Analysis of the House Committee’s Staff Report on Proposals for Electoral Count Act Reform

               The Committee on House Administration, chaired by Rep. Zoe Lofgren (D-CA), has released its majority-staff analysis of current problems with the Electoral Count Act and a series of seven proposed reforms.  The report is a good start and endorses many of the positions I’ve taken, along with other election-law experts I’ve been working with on these issues.  It also rightly identifies an issue that has not received much attention yet but should in fact be addressed as part of ECA reform.

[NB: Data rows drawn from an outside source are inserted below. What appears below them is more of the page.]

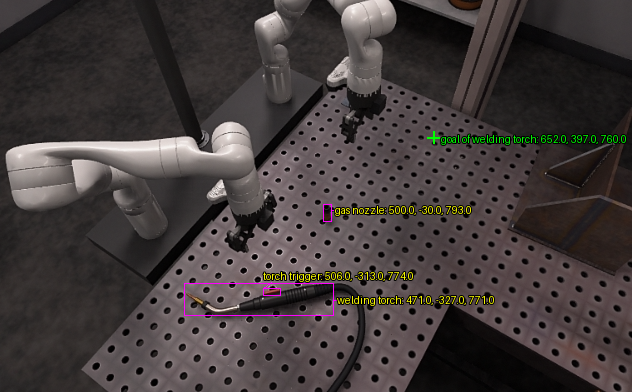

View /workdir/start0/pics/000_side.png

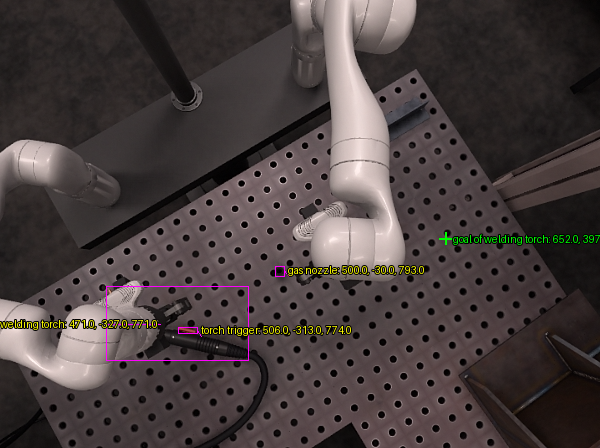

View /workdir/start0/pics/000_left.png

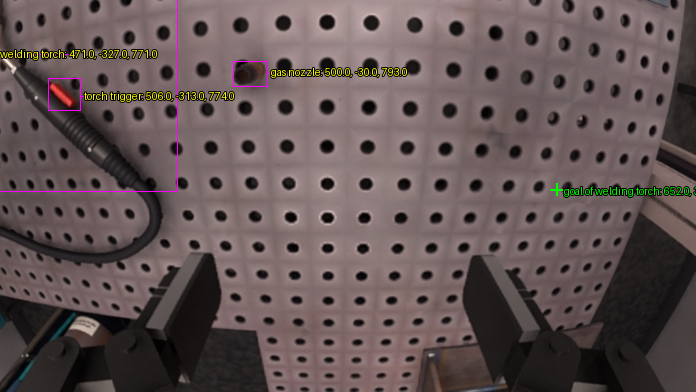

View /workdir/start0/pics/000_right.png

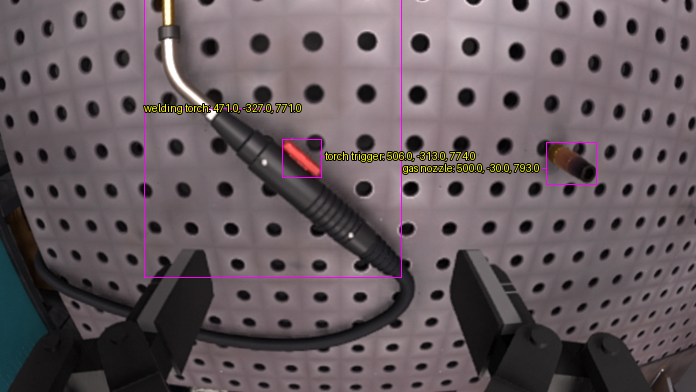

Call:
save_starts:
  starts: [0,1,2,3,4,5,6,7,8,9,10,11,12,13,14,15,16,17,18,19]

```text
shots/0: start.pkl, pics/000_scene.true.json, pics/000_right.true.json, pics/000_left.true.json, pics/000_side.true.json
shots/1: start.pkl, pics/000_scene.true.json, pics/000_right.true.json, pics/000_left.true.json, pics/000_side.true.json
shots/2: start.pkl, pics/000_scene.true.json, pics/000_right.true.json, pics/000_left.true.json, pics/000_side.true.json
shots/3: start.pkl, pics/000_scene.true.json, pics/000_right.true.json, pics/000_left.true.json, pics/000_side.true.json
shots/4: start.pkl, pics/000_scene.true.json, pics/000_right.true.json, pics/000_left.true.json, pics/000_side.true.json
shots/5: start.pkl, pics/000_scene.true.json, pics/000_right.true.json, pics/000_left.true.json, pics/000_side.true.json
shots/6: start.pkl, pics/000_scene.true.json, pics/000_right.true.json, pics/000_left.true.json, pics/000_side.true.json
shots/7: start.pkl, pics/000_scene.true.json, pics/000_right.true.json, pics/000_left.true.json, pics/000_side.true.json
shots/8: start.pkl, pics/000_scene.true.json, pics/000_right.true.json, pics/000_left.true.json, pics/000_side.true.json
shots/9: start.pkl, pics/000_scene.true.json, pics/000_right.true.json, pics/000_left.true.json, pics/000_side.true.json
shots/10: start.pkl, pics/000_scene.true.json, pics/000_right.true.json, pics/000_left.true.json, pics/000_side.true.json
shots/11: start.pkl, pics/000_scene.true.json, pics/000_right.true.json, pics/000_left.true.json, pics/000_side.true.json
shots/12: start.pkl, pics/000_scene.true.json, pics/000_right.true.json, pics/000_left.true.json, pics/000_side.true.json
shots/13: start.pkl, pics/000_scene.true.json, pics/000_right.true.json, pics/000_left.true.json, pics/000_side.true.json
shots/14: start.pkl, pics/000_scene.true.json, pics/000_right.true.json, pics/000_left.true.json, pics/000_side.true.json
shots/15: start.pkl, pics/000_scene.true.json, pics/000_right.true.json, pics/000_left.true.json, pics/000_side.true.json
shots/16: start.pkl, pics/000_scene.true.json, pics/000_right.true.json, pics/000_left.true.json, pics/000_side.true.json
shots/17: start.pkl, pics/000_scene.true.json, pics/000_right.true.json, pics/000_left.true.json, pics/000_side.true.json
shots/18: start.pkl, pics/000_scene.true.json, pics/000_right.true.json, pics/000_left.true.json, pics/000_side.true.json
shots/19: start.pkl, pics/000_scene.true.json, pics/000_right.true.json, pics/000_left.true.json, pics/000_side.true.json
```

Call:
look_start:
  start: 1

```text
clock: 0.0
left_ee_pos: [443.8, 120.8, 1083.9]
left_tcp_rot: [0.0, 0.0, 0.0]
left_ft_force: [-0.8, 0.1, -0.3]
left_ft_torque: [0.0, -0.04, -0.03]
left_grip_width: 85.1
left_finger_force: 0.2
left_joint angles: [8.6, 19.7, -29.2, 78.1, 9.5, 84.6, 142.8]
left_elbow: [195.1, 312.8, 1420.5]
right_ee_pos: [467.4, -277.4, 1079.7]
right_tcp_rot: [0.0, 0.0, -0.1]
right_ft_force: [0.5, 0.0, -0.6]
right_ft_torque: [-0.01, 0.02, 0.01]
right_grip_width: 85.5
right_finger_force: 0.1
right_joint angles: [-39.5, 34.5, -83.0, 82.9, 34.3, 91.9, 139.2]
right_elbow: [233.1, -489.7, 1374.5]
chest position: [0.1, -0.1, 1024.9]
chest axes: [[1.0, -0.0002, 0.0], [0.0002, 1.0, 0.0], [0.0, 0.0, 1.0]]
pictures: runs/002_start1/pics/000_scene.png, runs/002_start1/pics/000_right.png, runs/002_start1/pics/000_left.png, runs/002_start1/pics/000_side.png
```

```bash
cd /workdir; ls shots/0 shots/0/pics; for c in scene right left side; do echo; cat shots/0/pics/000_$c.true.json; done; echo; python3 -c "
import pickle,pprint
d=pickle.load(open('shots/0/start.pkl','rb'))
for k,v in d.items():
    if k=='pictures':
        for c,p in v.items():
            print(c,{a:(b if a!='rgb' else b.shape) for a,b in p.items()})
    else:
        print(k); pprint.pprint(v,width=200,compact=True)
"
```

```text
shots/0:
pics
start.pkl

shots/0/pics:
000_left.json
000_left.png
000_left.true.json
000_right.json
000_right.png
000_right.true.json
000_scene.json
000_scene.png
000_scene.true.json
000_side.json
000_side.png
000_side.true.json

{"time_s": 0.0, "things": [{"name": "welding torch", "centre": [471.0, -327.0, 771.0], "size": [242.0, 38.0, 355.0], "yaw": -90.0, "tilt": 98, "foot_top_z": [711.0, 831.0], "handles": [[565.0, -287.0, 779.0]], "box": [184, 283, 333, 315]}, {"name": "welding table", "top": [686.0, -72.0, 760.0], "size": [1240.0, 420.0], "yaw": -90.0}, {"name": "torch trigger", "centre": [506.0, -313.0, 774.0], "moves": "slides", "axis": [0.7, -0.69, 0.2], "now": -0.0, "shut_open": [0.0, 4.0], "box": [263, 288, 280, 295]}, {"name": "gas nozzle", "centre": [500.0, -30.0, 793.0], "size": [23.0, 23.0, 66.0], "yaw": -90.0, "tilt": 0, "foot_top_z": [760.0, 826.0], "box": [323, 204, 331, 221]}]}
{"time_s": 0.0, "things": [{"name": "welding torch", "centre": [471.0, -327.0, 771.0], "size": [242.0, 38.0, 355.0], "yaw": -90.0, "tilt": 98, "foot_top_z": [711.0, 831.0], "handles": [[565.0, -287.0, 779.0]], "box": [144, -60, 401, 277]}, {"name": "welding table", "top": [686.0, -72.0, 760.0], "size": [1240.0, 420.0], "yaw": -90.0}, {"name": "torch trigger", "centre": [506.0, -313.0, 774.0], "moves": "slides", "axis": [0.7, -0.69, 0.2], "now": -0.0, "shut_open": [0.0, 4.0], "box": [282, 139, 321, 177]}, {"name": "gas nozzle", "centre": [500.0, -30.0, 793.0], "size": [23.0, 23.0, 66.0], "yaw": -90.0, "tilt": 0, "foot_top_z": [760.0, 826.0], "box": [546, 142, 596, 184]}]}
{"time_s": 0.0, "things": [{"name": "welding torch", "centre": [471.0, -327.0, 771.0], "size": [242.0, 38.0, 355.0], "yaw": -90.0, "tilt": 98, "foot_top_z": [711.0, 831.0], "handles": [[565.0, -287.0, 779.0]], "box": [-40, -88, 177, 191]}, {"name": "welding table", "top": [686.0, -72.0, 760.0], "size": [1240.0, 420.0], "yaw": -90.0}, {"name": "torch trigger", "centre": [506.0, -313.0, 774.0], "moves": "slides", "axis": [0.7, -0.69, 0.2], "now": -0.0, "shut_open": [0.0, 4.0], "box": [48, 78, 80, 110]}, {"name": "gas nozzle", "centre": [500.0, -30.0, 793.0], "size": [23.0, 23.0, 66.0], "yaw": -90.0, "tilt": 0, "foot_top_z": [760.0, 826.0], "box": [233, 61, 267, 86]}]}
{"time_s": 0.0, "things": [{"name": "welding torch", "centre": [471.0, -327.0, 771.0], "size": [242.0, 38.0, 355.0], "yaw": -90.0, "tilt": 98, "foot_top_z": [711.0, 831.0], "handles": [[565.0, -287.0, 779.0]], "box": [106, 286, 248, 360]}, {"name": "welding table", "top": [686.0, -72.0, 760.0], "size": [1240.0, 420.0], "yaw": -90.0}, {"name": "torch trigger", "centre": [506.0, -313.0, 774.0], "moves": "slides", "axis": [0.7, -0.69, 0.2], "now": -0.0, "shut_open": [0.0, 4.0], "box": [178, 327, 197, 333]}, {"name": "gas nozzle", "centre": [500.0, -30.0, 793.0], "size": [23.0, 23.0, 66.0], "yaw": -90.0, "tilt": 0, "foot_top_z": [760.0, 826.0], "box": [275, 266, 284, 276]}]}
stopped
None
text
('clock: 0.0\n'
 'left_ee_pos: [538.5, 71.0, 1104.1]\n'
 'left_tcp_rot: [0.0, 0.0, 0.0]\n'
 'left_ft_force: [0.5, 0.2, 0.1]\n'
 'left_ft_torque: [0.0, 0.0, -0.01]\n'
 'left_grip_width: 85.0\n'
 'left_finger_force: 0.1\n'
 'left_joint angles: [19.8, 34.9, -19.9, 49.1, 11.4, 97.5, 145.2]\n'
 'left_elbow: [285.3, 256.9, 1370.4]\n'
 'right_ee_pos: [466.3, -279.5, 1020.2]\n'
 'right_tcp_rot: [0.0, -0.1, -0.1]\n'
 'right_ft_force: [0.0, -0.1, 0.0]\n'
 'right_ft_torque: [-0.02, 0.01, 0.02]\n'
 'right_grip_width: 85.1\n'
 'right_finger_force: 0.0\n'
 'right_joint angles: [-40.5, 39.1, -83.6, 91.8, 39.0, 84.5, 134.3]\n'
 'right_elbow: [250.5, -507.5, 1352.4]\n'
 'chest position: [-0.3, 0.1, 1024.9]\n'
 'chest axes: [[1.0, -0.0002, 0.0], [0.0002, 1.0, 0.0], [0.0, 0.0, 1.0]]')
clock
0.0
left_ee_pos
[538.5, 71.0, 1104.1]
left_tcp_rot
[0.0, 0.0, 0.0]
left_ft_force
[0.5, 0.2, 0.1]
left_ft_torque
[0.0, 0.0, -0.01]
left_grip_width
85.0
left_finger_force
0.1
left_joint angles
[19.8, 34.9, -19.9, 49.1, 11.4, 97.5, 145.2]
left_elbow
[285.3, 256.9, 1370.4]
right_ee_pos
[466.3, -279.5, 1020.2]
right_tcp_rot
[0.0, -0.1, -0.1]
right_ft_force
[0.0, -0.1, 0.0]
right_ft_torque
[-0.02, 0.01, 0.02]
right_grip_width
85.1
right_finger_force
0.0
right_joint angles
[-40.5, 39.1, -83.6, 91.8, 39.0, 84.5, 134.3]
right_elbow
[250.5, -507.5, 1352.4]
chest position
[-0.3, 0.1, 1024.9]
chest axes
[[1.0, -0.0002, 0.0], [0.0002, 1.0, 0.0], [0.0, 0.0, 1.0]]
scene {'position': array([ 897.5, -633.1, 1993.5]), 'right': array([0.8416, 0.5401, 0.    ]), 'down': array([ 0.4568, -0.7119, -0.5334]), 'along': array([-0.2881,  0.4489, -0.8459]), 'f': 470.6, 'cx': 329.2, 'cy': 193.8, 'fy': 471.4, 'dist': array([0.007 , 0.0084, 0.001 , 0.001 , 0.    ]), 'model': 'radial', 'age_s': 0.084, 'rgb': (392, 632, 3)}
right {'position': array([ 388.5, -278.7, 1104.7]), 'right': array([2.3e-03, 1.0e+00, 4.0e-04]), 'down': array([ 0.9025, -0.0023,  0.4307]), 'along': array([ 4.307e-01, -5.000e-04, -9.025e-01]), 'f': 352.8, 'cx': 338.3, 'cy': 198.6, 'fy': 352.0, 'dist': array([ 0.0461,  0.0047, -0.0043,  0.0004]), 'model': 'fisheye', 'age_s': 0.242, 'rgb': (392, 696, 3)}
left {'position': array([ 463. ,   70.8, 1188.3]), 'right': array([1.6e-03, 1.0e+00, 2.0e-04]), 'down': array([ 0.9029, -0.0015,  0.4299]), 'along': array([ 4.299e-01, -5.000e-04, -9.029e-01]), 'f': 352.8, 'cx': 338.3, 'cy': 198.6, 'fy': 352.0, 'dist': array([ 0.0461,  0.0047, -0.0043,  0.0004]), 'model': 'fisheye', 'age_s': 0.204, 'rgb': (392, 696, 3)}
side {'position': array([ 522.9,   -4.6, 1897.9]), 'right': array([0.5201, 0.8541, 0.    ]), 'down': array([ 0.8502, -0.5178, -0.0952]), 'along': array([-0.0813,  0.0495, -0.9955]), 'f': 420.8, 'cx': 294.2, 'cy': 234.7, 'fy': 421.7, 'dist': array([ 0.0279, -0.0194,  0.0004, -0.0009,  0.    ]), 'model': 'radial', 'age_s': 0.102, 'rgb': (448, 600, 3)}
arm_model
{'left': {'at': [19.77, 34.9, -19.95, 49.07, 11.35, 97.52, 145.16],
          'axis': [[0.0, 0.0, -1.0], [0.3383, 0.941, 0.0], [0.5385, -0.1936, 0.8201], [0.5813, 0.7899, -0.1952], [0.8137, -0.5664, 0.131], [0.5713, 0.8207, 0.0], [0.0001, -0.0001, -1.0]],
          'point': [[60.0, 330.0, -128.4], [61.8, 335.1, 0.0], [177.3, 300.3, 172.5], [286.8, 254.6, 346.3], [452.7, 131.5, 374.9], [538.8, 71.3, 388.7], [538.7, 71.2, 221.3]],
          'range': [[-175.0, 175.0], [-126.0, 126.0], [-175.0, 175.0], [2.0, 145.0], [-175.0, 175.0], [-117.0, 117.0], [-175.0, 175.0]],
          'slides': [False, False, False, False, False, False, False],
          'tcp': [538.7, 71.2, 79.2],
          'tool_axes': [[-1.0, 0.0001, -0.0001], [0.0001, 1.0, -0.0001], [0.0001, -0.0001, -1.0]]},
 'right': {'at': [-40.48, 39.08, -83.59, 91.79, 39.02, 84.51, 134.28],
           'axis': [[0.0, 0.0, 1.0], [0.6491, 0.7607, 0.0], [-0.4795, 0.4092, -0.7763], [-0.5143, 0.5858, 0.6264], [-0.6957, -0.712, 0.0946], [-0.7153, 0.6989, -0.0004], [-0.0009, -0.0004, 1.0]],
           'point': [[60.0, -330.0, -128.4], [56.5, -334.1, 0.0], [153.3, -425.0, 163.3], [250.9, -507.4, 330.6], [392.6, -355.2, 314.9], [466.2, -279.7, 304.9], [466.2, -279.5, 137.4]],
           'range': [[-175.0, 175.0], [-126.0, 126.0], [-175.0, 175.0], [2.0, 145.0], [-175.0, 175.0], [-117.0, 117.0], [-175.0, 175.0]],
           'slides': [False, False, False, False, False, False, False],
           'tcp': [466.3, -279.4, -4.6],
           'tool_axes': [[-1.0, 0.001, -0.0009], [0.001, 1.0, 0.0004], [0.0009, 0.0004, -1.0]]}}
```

               Starting with the most significant issues, here are the recommendations and my views on them:

  1.  Congress should not have the power to second guess or reject the returns from a state when a state sends only a single slate of electors.  Congress’ power should be limited to the narrow, technical role of addressing only any rare problems in an elector’s eligibility to vote or how they cast their vote.  This is the position Ned Foley, Michael McConnell, Brad Smith, and I take in our recent Washington Post op-ed (to the extent there are concerns about possible manipulation of the process in the states, some of us are working on additional proposals to address that risk).
  2. Specify that the Dangerous “Failed to Make a Choice” Provision Applies Only in Narrow Circumstances, such as natural disasters.  This is a critical reform I’ve been advocating for a long time.
    1. As part of updating the process, the report also suggests pushing back the date the electors meet, to give more time for completion of the vote counting, court challenges, and certification to take place.  Ned and I endorsed that position last August.
  3. Eliminate the Safe Harbor and Add a Date By Which a Governor’s Duty to Certify Should be Completed, Along with the Right of Candidates to Seek Judicial Relief if the Governor Fails to Perform that Duty.  The safe harbor provision does no real work and is highly confusing.  This is consistent with proposals in our Washington Post op-ed, but goes beyond those to provide judicial relief as a backstop.  I’m inclined to think this is a good proposal.
  4. Clarify the Denominator For Determining Who has Won a Majority of the Electoral Votes. This is the issue that has received little attention so far.  The committee is right to highlight it and to insist that Congress should do what it can to clarify the issue. 

If for some legitimate reason, the vote of an elector or electors cannot be included in the count, how does that affect the denominator against which “majority” is determined?  Congress should provide an answer before we get to any moment in which that might occur.  The Constitution might play a role here, but to the extent there is any ambiguity in how to apply the relevant constitutional provisions in these circumstances, a statutory commitment would have two benefits.  It would guide future Congresses and, to the extent the courts were to play any role in addressing the issue, it would inform judicial analysis.  The constitutional text refers to the “whole number of electors appointed,” and the report concludes that if an elector has not been validly appointed, then that elector should not be included in the denominator.

  • Clarify that federal law permits states to process absentee ballots before or after Election Day.  I don’t think federal law has been an obstacle to this, and most states do so already.  But the failure of states such as Pennsylvania, Michigan, and Wisconsin to permit their officials to process absentee ballots as they are received, or at least several days before Election Day for those received by then, was inevitably going to lead to delays on when we would know who had won those states.  In advance of the 2020 election, I argued that late-counting of absentees could trigger conspiracy stories about the counting, and that states should permit processing of these absentees well in advance of Election Day.  I don’t think federal law ever stood in the way of this, but it’s fine to clarify that.   
  • Clarify the VP’s Role and Raise the Threshold for Objections.  These two proposals are going to be included in any ECA reform discussion.  Because I’ve folded these together, that brings us to the seven reform proposals in the report.

The Committee on House Administration’s majority-staff report is a good starting point for further ECA reform discussion.